The School Nutrition Association, a Maryland-based national system of school diet professionals, has pressed for rollbacks on the standards, citing a federal Government Accountability Office report that found national participation in the schoolhouse luncheon plan had dropped by 1.2 million students from 2010 to 2013. The decrease was primarily caused past a turn down of 1.half-dozen one thousand thousand students eating school lunch who pay total toll, the written report said, noting that the number of students eating school meals at free or reduced cost increased. The diet clan said that the drop in student participation had made it difficult for some districts to meet the costs of providing more fruits, vegetables and palatable carte du jour options using whole grain rich breads and pastas.

"The escalating costs of meeting overly prescriptive regulations are putting school meal programs in financial jeopardy," said Patricia Montague, master executive officer of the association, in a statement.

But food policy advocates say that the drop in schoolhouse lunch consumption is tied in role to a recent increment in the cost of the lunches for the students who pay full cost.

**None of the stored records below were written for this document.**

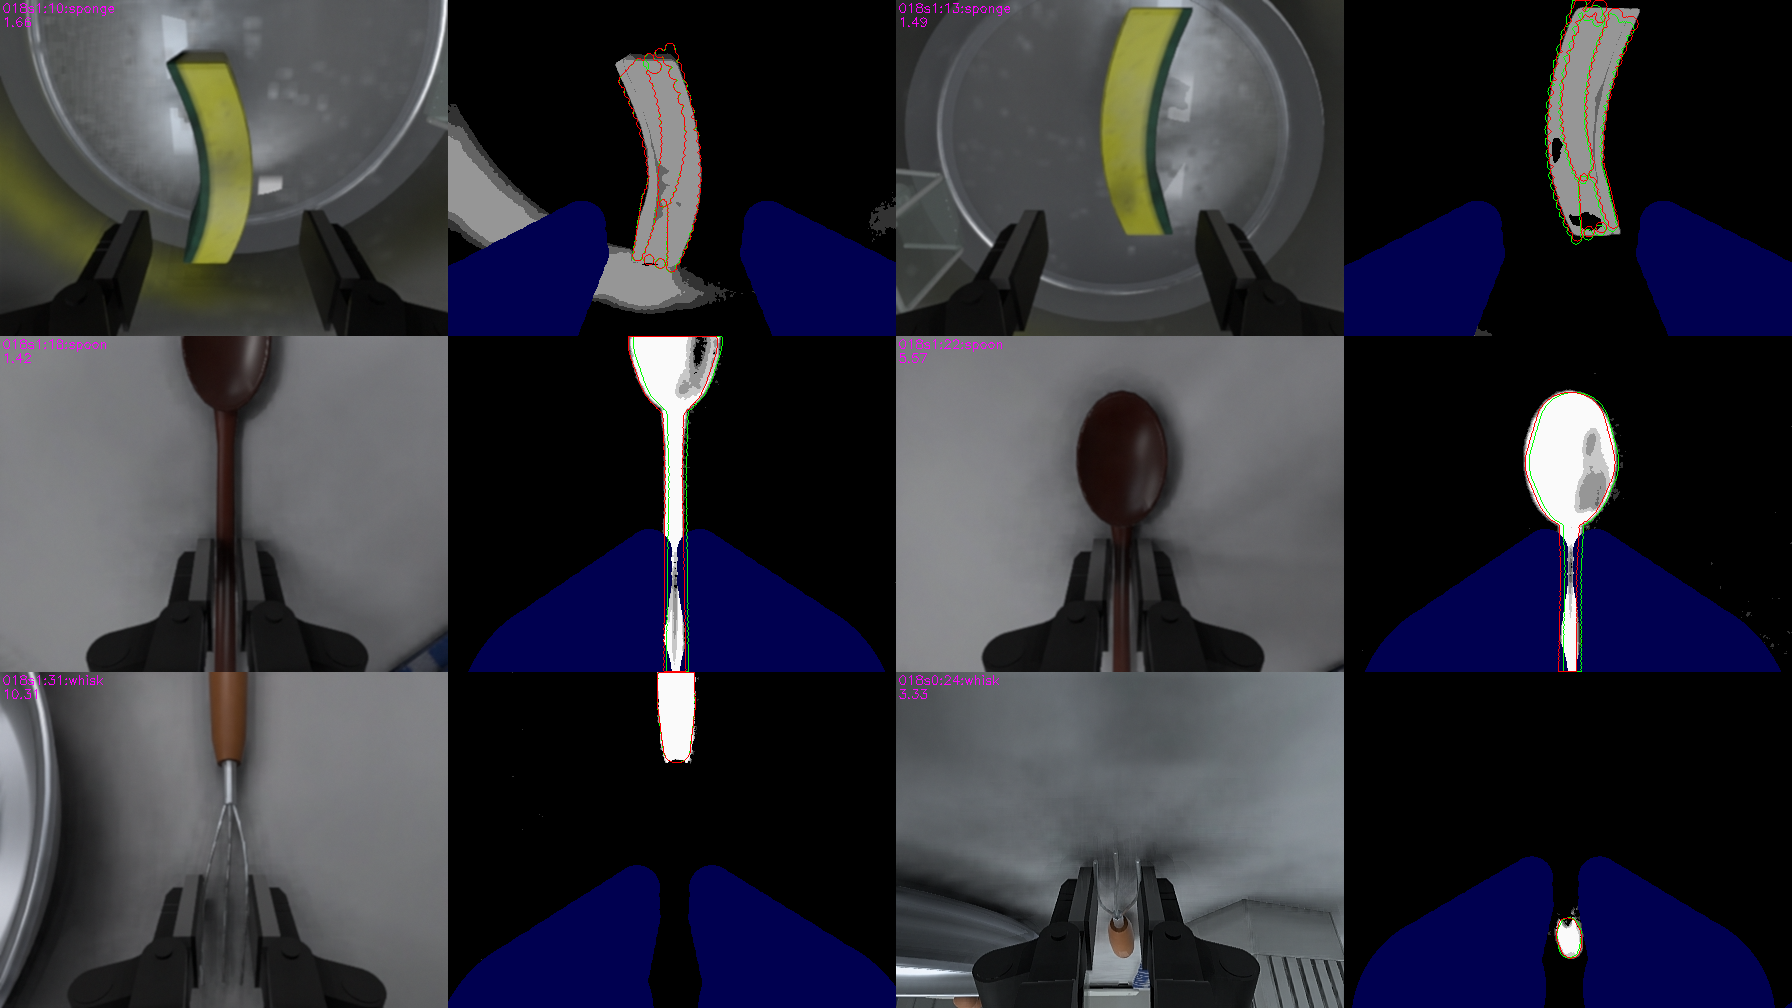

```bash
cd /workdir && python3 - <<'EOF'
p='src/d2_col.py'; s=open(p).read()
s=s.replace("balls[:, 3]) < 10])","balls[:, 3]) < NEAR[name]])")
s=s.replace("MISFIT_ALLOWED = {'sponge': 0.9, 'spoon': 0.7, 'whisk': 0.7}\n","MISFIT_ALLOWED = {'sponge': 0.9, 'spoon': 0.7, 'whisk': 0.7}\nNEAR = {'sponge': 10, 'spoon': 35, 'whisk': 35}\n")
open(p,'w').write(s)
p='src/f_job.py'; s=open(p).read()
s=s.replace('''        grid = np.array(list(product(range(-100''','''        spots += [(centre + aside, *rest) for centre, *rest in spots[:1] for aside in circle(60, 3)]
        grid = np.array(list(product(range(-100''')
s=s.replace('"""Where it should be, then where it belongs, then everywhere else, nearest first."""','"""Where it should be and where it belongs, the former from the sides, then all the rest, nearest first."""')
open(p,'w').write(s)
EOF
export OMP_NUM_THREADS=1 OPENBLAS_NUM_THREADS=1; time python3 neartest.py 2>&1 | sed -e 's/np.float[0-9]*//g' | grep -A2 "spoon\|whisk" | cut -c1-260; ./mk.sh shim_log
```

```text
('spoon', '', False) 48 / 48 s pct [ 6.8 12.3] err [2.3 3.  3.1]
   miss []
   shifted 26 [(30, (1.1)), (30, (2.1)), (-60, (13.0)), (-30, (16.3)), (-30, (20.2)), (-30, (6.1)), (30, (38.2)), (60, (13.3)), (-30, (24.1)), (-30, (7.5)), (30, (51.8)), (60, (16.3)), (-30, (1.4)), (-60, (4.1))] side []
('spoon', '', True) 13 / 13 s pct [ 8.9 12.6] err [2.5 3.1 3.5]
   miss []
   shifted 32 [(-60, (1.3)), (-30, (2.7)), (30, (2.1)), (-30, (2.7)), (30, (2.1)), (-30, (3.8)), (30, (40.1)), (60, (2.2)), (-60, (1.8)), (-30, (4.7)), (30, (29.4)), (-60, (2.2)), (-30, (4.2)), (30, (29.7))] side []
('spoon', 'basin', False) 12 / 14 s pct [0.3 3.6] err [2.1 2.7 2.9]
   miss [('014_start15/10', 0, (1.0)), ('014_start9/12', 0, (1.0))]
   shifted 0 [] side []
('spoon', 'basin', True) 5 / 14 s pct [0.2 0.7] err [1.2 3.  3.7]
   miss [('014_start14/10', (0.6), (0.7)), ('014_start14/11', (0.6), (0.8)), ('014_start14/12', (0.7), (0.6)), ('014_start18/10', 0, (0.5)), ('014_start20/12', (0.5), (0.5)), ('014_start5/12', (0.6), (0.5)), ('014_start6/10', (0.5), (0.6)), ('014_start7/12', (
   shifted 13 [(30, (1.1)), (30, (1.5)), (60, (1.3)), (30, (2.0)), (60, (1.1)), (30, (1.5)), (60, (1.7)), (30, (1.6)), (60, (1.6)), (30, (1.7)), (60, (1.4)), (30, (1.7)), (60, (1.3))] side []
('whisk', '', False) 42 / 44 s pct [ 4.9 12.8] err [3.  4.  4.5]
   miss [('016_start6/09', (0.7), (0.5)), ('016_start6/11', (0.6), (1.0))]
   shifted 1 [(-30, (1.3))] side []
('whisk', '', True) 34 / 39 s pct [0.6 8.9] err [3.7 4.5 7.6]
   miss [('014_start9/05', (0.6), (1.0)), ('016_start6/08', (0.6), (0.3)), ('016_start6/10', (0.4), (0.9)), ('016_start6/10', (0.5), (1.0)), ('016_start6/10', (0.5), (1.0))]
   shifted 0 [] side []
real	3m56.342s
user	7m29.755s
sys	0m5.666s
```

The U.S. Section of Agriculture in 2022 required schools to achieve "paid luncheon disinterestedness" to ensure that districts weren't using federal funds to subsidize the full-rate meals. As a consequence, full-pay dejeuner prices increased and, in some cases, doubled.

In California, in that location have as well been concerns most school districts' fiscal management of federal and state school lunch funds. Recent country reports plant that some districts take diverted tiffin funds for other purposes or kept excessive cash reserves. The California Department of Education has ordered 68 districts to spend millions of dollars in federal and state schoolhouse lunch funds that they accept failed for years to use for student meals.